Kimunya: Always in eye of the storm

Trade minister Amos Kimunya. Photo/FILE

What you need to know:

  • Minister in trouble again for bungled Sh56bn airport tender, hot on heels of rebuke over Sh1.8bn loss in De La Rue money printing deal

This minister has become totally allergic to any advice from government institutions,” thundered Yatta MP Charles Kilonzo.

“We have shown you seven different letters saying that there is nothing wrong with the procurement, and it is only you, who is not a lawyer, who is giving advice which nobody seems to understand.”

Mr Kilonzo’s tirade was, unsurprisingly, directed at Mr Amos Kimunya, one Cabinet minister who has dominated the headlines for all the wrong reasons during President Kibaki’s 10-year stay in power.

This time round, the 50-year-old legislator was in the eye of the storm over the controversial cancellation of a Sh56 billion contract for the construction of another airport next to Jomo Kenyatta International Airport (JKIA).

The Transport minister was at pains to explain why he cancelled a contract that had been given a clean bill of health by all the relevant agencies – including the Attorney-General acting as the government’s chief legal adviser, the Cabinet, and the Ethics and Anti-Corruption Commission.

MPs read vested interests – and even corruption – in the minister’s actions, claiming he has links with a Chinese firm that had shown interest in the tender.

Not one to take such allegations lying down, Mr Kimunya fought back from the almost empty front bench: “I have no interest in a company owned by the Chinese Government.

Putting up a lone fight

“I don’t know them; I have not met them.

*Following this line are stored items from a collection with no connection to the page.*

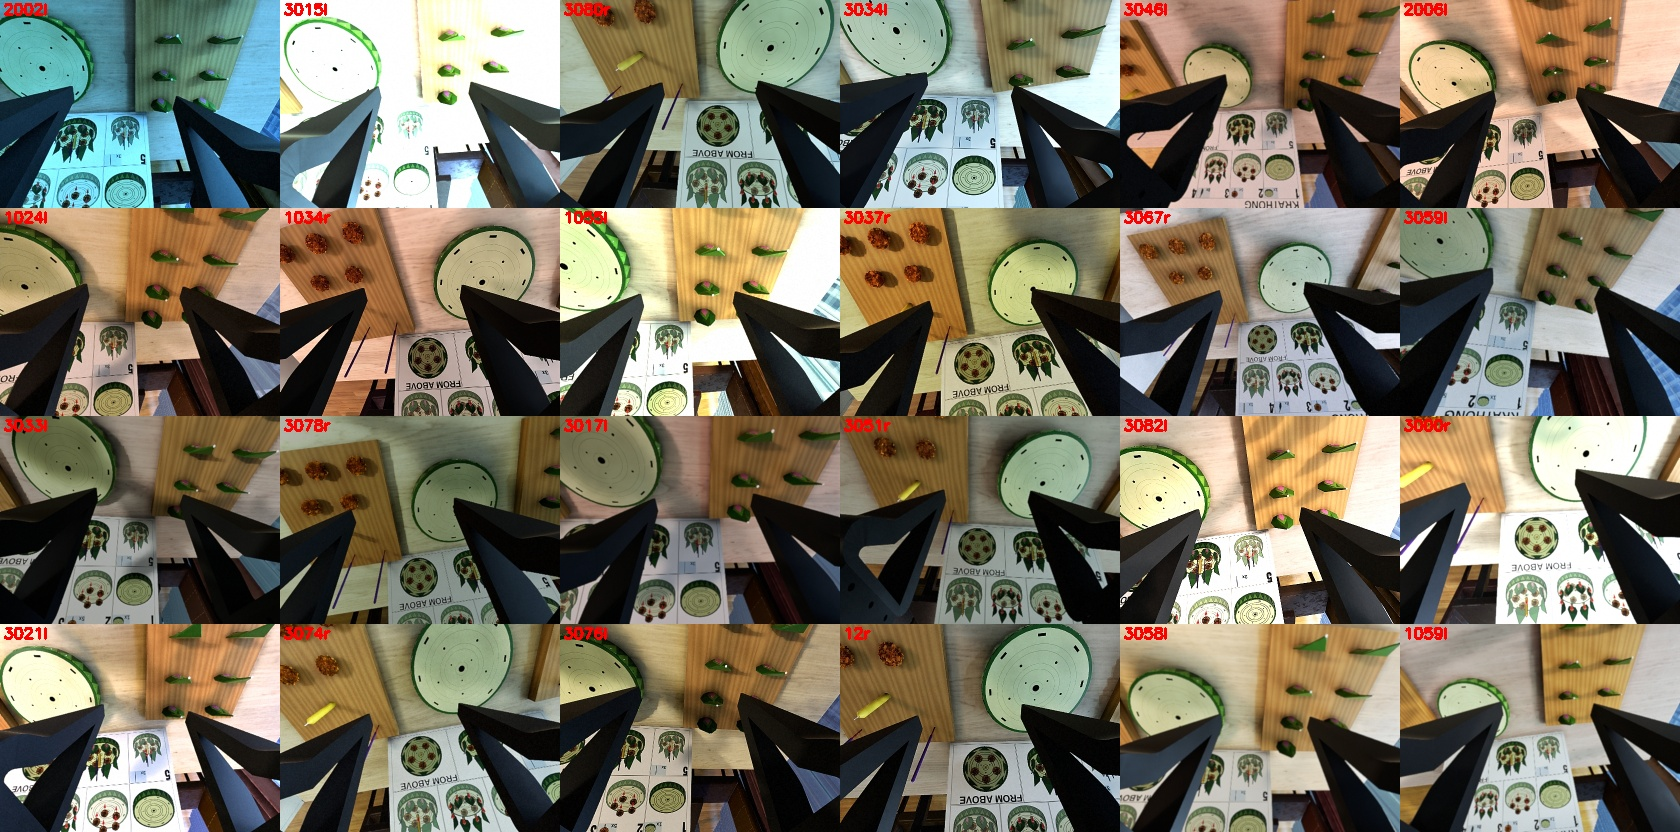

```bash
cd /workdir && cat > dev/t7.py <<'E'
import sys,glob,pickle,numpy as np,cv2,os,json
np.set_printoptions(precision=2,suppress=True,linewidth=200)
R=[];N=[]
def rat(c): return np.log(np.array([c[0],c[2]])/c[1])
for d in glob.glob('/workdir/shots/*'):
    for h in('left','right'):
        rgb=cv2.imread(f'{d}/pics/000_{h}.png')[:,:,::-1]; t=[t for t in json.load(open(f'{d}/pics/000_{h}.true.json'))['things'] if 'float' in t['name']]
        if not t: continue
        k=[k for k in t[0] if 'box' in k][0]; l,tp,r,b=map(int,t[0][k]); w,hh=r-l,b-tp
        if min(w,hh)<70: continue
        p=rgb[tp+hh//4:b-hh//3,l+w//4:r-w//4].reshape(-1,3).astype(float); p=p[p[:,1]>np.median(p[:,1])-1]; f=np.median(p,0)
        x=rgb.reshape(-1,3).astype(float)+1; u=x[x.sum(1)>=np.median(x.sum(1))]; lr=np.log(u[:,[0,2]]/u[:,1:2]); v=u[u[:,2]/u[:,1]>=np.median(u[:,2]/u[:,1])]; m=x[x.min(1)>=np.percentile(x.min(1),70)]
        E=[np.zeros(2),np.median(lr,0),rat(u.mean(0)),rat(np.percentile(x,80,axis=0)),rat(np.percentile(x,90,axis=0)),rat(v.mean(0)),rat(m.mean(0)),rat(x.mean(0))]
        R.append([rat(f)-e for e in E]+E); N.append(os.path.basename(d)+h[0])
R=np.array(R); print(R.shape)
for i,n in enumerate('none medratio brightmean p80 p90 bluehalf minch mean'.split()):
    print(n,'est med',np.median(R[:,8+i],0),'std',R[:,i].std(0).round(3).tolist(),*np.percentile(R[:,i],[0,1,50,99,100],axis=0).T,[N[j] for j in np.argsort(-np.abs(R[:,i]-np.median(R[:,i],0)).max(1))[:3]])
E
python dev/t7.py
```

Unless the member (Belgut MP Charles Keter) has been sent by them to me, then he can give me further details on who they are and what they want.”

It was not the first time the Kipipiri MP was putting up a lone fight against fellow parliamentarians baying for his blood.

Only two weeks ago, the Public Accounts Committee (PAC) declared Mr Kimunya and Central Bank governor Njuguna Ndung’u unfit to hold public office for – coincidentally – cancelling a 10-year currency printing contract that CBK had with De La Rue and instead canvassing for short-term arrangements when the former was Finance minister.

The committee accused Prof Ndung’u of failing to resist Mr Kimunya’s pressure and allowing the contract, which was cheaper, to be replaced with an arrangement through which the country lost Sh1.8 billion.

“Evidence received by way of own admission indicates that Hon Amos Kimunya, then minister for Finance, was the architect of the joint venture deal between the Government of Kenya and De La Rue,” the MPs concluded in their report.

The question remains: Are Mr Kimunya’s tribulations at the hands of fellow MPs self-inflicted or a product of a witch-hunt?

Bumula MP Bifwoli Wakoli offers some useful insights: “I am not his advocate but I cannot rule out personal scores in this one. I was in Parliament and he tabled all the relevant documents. If MPs knew the role of a minister, they would know that he cannot be involved in procurement.”

Yet there are those who maintain that Mr Kimunya is his own worst enemy.

“Mr Kimunya is always in a circle of controversy,” says Igembe South MP Mithika Lintuli.

Perhaps true. At the height of the 2007 presidential campaigns, Mr Kimunya stirred trouble when he retorted that “the Nairobi Stock Exchange is not a fish market”.

The remark was targeted at the ODM presidential candidate, Mr Raila Odinga, whose understanding of the bourse Mr Kimunya seemed to doubt.

The retort would haunt Mr Kimunya a year later when his role in the sale of the Grand Regency hotel became the subject of a motion of no confidence against him.

Contributing, Mr Kilonzo reminded Mr Kimunya: “The minister might be a guru in the accounting profession but this House has valuers and you cannot be a valuer overnight.

“We saw arrogance from the minister when he was asked about Safaricom. His answer was: ‘This is not a fish market. When he was asked about De La Rue, he said we were speaking out of ignorance. When he was asked about the Grand Regency Hotel, he said: ‘This is a deal too sweet to sign off.’

“Mr Deputy Speaker, Sir, where there is smoke, there is fire. There is smoke in De La Rue; there is fire. There is smoke in the IPO; there is fire. In the Grand Regency, there is even a bigger fire!”

Mr Kilonzo summed up MPs’ opinion of Mr Kimunya thus: “Ask yourself: How come your own colleagues in Cabinet are not with you? Perhaps it is because of courtesy.

You have no respect for anybody! Parliament has taken exception to your conduct. Your own colleagues in Cabinet are not with you.”

With that Mr Kimunya’s fate was sealed. A near-unanimous House passed the motion, forcing him to resign from Cabinet in July 2008, but he was reinstated in January after a taskforce investigating the sale of the hotel cleared him of any wrongdoing.